Materials: 2 bottles (large) white acrylic paint ( i love deco brand white)
1 bottle (small) baby blue acrylic paint ( deco, americana..anything at Michael's)
heavy duty plastic plates, 1 large sea sponge, 2 kitchen sponges, cardboard,
ADVIL, and the muscle rub of your choice (mineral ice is good)

ok, this is hard work, but it's easy to do........paint the ceiling the color blue that most reminds you of the sky ( use flat, latex paint )..let dry for two days.
while the ceiling is drying, practice making clouds on the big flat piece of cardboard.

pour some white paint onto the plate...dip the sea sponge in it, getting the paint all over the side going into the paint (wear some disposable gloves) press the sponge onto the card board and dab it so that you make a wispy, not round shape...use a softer pressure of the sponge at the edges so that it almost looks transparent. if the paint looks very dense and solid on the cardboard, you used too much paint..press gently to get a "mottled" effect..you want some blue sky to show thru the cloud ( for now, some of the card board)...use the kitchen sponge( wet it and wring it out ) to blend the paint you've put down so that it starts to look fluffy ( press or dab until it looks soft).......
when it's almost dry, put some blue in another plate, mix it with some white to get soft, almost white blue color...dab on the "bottom part of your clouds, following the shape, so that you get some dimension and shadow...when you feel comfortable practicing, ( come on, stop practicing) start your ceiling.

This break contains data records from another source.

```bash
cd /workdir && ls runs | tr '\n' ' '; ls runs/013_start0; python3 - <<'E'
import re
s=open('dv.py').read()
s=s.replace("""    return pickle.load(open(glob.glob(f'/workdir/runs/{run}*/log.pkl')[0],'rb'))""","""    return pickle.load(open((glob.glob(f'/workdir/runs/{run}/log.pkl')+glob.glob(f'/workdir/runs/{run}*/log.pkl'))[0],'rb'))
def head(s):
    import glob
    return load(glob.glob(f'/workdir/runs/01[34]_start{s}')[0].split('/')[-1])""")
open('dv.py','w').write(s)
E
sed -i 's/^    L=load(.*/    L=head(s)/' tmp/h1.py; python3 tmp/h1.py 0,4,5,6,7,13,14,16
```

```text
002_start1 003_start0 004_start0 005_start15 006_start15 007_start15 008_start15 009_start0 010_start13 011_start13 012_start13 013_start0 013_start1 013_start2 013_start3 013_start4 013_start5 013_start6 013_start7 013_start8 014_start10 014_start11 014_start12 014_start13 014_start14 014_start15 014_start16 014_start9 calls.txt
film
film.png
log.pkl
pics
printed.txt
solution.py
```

remember to keep your shapes irregular.and not too round like cartoon clouds....
.look to the sky for inspiration...try to place them randomly on the ceiling so that you don't wind up with a row of clouds in a stripe effect (have someone watch you and make suggestions of where the next one should go, and basically infuriate you , since you are doing all the neck-bending, back wrenching, hard work- it's good to work in pairs . ha!)
SO! climb that ladder, take a deep breathe, don't look down and release your inner michaelangelo...remember, you can always repaint the ceiling!! good luck and peace, leslie/stymiepie

Tuesday, May 5, 2009

Welcome to my first blog!

i've officially entered the blogosphere!! hi to you all and welcome to stymiepie studios!! i hope you'll take a moment and look around, and come back and visit, please say hi, especially if you are a fellow artist and crafter. watch my blog for exciting news and giveaways, and once i recover from the excitement of actually writing something (ha!) i'll post something about myself and why i do what i do ..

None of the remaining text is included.